The return on investment needs to be clear for an investment in digital, but what of the new phenomena driven by Ted Rubin the American digital marketer, a return on relationship (RoR). A digital leader in healthcare needs to now push hard for the governance functions they are working with to begin to believe in a return on the relationship. A digital governance function needs to build trust in digital leadership to the point where the legacy of over engineering permission to invest is released to the digital leadership in a similar way to the HR Executive is empowered to deliver a talent solution for an organisation.
Investment in digital needs to be the catalyst for health system transition from ‘Repair Care’ to a truly transformed ability to deliver healthcare and it can only be empowered to become that catalyst through investment. As digital leaders we need to get better at expressing the way digital can move the system dial from simple enablement on to truly optimizing the system to one where digital will have some of the answers to huge issues like winter pressures and the healthcare system can transform through the presence of digital.
There could be a tactic to use, straight out of the Start-Up mentor handbook; ideation of the new value paradigm. A new digital value that we as digital leaders need to describe; a working value equation that can add to, in a different way, the understanding of the change that digital will make to the provision of healthcare. We as digital leaders need to identify and provide for the health risk cohort to prove our worth, oh, and of course save money. Digital creating value in healthcare could be as much to do with digital taking appropriate ownership of the description of the digital agenda and this can then aid in bridging the value gap that exists in our colleagues’ minds! This does rely on us getting right the clinical ownership, the business engagement, the change management and transformation agenda, hence the use of ideation, explain what it could look like when the investment delivers for the patient. Using ideation as a process will enable us take our systems through the thought process that gets it to an understanding of the future; moving from innovation to development to actualisation.

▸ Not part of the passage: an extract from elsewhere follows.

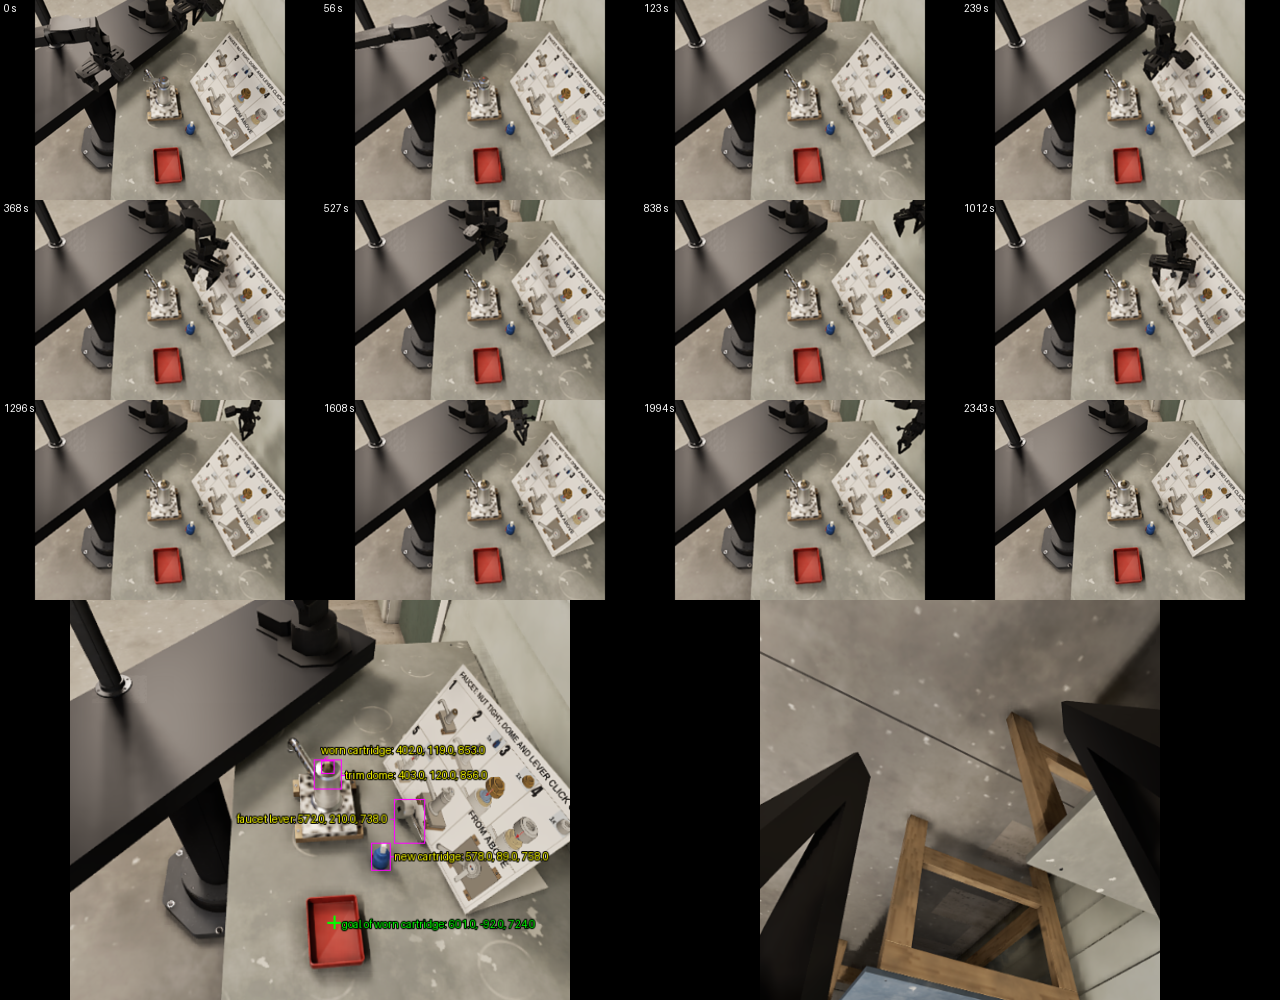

In the EU today we have 2.5 million doctors and 4.8 million nurses, the beating heart of our system and the delivery function of what we do! But, digital needs to not be considered as a back office to this. As we move to a place where the life expectancy goes form 83 years old (2017 in Japan) to an age that we struggle to compute then the equity of health care delivery needs to be built upon a digital way of working or the system can’t cope. Equity of service means we need to balance some hard numbers, the average 70 year old’s healthcare today cost $3,956 per person globally whereas in the USA the same person would cost $9982. Some of that investment (globally) has to be made in digital or we will stand still, and standing still in healthcare will mean failing whole populations of people.
So the ‘call to arms’ on this has to change. Digital in healthcare is the new utility, we need heating, water and light; we need digital too to deliver healthcare. The new ask is to move from the begging bowl; there for the scraps in the good times and a move on to the polite but considered statement of what cannot be done without digital. After all IT isn’t free!